而且怎么说自己也不该被一个圣骑士这么说吧?
“我倒觉得芙蕾拉能理解到战斗的乐趣是一个进步,这很好。这样子,平日的训练你应该也能稍微积极了一点吧?”希加开口道。
“可是,平日跟您一起练习,和被您拿着参加实战完全就是不一样的感觉呀。”芙蕾拉说。
“平日的训练,都是为了在实战中发挥出更强的实力,更加享受战斗啊。你不是说想要了解我么?那就从增加训练频率开始吧!”希加说。
“这就有点……”芙蕾拉面露难色。
她对希加的那种战斗欲望产生兴趣不假,同时也确实是想要借此打开了解希加这个“未知生物”的突破口。
毕竟她跟希加相处的时间还长着,跟希加拉近关系,研究如何提升境遇对她来说很有必要。
结果希加反倒想提高训练频率——这不是比以前还更辛苦了吗?
“要不还是让我用其他方式服侍您吧?给您揉揉肩怎么样?”芙蕾拉搓搓手转换话题。
“我肩膀都开了个口子,揉什么?”希加摆摆手。
“那我跟您揉揉腿!”芙蕾拉立刻转换策略,直接开始一脸讨好地飘到床的里侧跪坐下来,对希加的腿上手揉了起来。
“力道完全不够,你这样有点痒,别弄了。”希加抬了一下腿制止道。
“还是多试一试嘛,我听说按摩可以促进身体放松,有助于伤口恢复。
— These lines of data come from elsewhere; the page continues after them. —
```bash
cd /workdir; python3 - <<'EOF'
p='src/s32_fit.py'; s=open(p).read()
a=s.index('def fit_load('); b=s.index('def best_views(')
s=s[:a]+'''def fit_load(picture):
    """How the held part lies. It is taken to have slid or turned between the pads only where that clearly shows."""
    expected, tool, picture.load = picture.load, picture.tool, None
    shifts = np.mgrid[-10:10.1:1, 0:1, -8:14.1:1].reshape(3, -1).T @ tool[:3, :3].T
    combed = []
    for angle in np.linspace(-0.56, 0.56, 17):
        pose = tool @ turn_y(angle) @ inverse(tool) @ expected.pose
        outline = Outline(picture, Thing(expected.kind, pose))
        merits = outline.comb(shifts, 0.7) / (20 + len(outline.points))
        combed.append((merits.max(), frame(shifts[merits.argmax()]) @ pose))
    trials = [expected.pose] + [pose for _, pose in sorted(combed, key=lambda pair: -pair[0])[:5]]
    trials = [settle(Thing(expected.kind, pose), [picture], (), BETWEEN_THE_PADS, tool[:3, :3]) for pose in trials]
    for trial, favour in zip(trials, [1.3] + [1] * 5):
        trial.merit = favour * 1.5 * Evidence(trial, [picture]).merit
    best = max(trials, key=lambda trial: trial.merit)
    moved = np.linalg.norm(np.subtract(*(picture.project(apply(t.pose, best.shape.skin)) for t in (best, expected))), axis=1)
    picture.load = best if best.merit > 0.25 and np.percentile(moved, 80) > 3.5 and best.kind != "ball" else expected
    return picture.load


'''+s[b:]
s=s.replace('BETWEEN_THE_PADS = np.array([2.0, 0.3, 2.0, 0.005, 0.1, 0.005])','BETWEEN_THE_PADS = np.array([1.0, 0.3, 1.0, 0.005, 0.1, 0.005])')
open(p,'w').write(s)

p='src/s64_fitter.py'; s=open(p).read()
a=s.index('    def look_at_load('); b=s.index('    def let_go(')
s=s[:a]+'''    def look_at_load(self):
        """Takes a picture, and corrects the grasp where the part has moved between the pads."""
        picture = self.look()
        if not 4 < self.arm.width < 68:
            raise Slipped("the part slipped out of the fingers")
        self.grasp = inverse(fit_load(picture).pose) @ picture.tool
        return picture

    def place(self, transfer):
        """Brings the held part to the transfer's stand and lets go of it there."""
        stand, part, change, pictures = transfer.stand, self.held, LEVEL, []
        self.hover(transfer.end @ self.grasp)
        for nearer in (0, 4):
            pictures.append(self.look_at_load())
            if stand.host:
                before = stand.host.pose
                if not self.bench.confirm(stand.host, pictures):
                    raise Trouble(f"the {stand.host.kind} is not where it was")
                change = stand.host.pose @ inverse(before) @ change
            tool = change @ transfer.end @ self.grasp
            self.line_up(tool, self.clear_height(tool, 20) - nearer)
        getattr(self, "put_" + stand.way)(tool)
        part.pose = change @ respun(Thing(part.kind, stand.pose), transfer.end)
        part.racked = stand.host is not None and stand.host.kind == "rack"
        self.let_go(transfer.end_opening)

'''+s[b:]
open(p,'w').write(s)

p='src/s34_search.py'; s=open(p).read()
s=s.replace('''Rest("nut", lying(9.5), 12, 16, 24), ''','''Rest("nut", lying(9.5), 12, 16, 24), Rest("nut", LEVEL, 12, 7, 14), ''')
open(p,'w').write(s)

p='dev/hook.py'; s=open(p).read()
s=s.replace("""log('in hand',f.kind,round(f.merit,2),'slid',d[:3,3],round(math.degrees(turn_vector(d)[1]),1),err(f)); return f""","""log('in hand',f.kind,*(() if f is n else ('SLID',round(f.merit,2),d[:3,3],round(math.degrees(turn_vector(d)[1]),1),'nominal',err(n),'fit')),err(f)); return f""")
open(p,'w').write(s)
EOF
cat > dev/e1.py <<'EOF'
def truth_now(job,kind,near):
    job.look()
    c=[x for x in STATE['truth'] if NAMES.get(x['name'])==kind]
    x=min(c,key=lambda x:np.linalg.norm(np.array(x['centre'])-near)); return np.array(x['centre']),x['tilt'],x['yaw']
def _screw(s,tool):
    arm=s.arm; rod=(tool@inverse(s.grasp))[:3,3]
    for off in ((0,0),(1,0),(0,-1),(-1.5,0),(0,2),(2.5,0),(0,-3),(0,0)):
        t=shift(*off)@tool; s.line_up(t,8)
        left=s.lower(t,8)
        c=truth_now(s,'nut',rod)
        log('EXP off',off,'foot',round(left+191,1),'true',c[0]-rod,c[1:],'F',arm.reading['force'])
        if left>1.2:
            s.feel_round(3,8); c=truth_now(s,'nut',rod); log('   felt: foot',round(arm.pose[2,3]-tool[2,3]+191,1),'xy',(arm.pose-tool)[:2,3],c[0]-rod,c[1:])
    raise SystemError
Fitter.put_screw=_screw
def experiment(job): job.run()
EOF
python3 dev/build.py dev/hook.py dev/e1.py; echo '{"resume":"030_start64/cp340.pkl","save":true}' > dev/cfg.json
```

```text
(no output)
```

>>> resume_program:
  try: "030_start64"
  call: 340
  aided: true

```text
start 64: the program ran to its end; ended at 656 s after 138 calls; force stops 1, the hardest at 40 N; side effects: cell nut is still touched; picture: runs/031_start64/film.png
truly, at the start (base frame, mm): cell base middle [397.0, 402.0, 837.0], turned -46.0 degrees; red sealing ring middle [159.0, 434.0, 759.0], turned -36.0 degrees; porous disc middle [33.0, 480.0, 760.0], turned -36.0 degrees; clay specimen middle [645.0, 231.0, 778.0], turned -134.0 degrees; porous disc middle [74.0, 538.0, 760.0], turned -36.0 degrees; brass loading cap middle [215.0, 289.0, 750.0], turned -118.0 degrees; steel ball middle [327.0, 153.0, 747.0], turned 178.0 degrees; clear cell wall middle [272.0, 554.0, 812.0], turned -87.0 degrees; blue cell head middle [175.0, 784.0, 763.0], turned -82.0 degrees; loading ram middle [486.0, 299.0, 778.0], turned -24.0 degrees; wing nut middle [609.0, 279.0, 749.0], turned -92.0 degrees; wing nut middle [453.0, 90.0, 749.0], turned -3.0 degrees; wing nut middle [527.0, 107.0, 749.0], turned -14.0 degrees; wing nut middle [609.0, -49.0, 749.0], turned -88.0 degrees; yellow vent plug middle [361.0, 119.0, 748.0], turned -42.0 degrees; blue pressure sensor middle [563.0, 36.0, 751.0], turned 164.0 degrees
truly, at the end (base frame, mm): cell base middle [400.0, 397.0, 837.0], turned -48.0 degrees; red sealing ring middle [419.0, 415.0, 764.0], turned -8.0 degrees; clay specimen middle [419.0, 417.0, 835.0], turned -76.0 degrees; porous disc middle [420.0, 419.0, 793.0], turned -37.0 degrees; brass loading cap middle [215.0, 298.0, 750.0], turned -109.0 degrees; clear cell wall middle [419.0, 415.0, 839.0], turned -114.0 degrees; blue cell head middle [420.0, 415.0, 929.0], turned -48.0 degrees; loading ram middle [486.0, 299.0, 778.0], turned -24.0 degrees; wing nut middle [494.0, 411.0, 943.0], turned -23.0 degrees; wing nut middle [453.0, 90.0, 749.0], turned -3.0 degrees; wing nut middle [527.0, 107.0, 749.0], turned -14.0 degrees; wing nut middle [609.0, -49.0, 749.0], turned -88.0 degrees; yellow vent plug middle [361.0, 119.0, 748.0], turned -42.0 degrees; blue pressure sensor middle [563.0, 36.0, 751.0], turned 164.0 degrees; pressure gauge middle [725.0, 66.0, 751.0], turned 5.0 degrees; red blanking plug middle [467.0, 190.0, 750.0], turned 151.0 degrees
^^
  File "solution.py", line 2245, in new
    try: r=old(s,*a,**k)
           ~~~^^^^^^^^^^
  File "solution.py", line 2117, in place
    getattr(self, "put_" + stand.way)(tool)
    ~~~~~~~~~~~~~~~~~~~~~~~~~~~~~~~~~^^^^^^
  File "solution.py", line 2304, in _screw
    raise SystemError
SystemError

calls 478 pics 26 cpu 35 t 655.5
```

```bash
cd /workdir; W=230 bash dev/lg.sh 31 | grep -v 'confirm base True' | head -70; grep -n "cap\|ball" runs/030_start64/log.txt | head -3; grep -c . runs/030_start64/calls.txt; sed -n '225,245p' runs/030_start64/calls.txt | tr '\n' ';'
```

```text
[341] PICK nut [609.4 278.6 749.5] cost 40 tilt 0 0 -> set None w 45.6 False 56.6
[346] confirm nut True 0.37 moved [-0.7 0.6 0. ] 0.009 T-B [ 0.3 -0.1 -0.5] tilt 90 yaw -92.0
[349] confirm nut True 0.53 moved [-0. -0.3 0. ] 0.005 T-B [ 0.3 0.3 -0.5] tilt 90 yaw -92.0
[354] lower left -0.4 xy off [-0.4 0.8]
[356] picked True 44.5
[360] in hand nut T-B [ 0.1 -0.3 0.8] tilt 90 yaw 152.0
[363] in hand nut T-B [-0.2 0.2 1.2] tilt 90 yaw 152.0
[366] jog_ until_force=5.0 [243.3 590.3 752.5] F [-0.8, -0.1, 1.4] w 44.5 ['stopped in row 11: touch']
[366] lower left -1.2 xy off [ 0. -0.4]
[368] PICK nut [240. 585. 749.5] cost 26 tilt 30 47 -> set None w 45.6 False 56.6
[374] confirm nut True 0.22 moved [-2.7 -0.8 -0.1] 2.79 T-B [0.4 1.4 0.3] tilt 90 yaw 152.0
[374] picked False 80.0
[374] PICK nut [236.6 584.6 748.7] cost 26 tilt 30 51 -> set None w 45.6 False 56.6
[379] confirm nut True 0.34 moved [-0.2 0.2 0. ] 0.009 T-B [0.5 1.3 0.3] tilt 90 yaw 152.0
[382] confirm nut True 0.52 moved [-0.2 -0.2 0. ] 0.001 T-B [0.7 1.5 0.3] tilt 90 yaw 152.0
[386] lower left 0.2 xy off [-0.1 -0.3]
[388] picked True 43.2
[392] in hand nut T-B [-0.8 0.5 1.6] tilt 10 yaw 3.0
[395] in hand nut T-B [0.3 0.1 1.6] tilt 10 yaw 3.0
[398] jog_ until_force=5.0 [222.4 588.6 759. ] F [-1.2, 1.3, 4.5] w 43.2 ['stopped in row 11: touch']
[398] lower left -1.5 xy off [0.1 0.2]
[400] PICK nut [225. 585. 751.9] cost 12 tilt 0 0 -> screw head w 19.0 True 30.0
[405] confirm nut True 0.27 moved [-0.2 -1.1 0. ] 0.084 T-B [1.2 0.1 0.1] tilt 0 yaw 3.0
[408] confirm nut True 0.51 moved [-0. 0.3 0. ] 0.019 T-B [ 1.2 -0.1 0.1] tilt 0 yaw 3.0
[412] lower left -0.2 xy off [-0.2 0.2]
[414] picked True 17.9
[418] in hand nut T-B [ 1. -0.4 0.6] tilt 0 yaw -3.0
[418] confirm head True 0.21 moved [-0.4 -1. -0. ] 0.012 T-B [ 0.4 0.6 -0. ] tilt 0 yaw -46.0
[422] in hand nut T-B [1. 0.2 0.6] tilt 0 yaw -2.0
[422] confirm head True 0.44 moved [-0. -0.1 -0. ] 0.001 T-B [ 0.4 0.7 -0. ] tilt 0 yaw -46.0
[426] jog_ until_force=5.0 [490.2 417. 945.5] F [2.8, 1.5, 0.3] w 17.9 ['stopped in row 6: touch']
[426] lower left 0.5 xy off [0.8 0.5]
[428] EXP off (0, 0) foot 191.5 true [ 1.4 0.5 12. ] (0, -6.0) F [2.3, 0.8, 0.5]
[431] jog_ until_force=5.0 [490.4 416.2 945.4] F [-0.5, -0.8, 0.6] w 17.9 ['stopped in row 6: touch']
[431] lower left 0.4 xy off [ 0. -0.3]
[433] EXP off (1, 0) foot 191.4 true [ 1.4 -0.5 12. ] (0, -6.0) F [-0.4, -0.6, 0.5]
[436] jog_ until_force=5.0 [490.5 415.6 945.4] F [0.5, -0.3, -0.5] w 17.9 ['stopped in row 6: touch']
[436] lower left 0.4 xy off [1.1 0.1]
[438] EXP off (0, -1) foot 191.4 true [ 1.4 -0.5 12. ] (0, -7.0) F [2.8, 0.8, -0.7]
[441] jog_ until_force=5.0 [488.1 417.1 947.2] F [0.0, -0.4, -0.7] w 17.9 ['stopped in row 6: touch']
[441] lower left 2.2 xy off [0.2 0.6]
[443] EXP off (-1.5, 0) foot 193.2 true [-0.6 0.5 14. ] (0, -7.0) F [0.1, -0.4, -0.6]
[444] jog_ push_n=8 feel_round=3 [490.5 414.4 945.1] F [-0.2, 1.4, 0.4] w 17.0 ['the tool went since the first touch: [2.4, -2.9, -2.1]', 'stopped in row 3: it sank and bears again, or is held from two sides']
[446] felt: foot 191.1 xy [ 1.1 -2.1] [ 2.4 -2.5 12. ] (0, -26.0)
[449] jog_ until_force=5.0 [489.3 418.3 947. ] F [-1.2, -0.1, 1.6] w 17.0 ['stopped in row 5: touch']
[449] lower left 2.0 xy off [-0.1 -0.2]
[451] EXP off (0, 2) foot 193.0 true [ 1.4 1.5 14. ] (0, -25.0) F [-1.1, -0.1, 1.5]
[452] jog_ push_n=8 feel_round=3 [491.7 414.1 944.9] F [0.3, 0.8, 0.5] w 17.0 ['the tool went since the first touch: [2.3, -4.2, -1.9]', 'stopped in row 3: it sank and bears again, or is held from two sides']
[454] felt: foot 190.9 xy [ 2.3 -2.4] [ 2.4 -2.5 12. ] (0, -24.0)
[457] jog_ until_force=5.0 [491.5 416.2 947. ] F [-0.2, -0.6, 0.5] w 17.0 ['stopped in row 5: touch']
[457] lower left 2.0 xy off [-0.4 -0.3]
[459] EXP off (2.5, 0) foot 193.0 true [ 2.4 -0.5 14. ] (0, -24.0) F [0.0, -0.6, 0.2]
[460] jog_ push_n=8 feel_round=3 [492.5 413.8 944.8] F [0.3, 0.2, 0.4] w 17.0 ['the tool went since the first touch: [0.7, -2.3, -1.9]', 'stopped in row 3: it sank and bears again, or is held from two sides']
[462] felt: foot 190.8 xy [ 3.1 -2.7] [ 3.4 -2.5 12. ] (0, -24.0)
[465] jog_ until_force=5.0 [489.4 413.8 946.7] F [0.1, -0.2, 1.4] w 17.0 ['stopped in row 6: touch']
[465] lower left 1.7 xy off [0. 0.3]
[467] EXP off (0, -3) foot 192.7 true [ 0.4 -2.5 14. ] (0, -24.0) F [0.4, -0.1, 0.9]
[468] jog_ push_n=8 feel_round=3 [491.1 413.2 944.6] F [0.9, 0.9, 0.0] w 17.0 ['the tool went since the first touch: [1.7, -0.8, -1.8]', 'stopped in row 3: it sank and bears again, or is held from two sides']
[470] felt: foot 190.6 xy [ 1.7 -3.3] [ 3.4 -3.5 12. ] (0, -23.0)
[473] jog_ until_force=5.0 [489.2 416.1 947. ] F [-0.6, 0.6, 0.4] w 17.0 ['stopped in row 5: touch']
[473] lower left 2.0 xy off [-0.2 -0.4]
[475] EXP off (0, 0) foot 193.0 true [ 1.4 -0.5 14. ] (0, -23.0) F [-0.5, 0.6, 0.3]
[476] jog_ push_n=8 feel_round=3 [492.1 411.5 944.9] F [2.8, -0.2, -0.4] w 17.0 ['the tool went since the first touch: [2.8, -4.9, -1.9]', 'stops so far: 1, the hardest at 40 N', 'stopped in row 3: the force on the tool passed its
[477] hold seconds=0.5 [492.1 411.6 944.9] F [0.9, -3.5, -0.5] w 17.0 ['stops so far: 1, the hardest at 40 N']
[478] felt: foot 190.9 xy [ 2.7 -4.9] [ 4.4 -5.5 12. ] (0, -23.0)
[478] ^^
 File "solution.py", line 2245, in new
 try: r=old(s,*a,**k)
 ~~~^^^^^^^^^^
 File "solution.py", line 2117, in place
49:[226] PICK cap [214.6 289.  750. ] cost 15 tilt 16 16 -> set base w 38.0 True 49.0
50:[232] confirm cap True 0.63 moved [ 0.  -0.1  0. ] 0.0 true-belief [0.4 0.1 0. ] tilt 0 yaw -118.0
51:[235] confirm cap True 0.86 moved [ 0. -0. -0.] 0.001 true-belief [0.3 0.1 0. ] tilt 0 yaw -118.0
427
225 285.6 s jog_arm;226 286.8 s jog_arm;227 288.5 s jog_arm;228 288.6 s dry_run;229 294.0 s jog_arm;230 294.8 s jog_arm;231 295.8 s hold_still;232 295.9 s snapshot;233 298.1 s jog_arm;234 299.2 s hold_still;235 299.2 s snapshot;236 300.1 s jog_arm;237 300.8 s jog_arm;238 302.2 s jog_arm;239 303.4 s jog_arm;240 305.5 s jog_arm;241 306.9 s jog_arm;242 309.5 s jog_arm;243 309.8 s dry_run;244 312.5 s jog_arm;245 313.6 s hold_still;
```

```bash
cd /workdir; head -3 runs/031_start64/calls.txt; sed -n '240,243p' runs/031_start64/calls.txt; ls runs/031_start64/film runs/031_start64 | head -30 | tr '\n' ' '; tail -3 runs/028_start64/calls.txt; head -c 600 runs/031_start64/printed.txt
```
”克蕾尔突然掺和进来,在床边用力开始揉起了希加的另一条腿。
芙蕾拉瞧了瞧克蕾尔,读到对方的欲望,意识到对方只是想借机有过多亲密的身体接触而已。不过这对她没什么影响,她就没说。
“好痒!”希加感觉她们的所谓按摩其实力道完全不够,但怎么也劝不住她们他也就干脆放弃了。
与此同时,赛拉这边,约德尔正汗流浃背地朝赛拉低着头。
“所以你的意思是,你让希加先生带学生参加押送,结果被意料之外的强者劫狱,导致希加先生受伤了?”赛拉盯着约德尔冷冷质问。
“……是的。”沉默片刻约德尔小声应答。
作为赛拉过去的部下,他能通过赛拉不多的表情变化判断出赛拉的心情,他能看出赛拉现在相当不快,甚至可以说带着些许怒火。
他完全没想到这件事能让赛拉有这么大的情绪,甚至有向他问罪之势。
以他的了解,在赛拉面前拼命辩解,找理由推诿是没有意义的,对方如何提问,自己就只能老实回答。
许久,赛拉长出一口气道:“罢了,这不是你能料到的事情。你在这件事当中,并无处理不当的地方。”
约德尔心里的石头终于落下,他其实知道以赛拉的一板一眼,是不会对部下胡乱进行问责的,甚至于正常来说,赛拉甚至很少对他人的失误动过肝火,赛拉很清楚有些事情不值得自己发火。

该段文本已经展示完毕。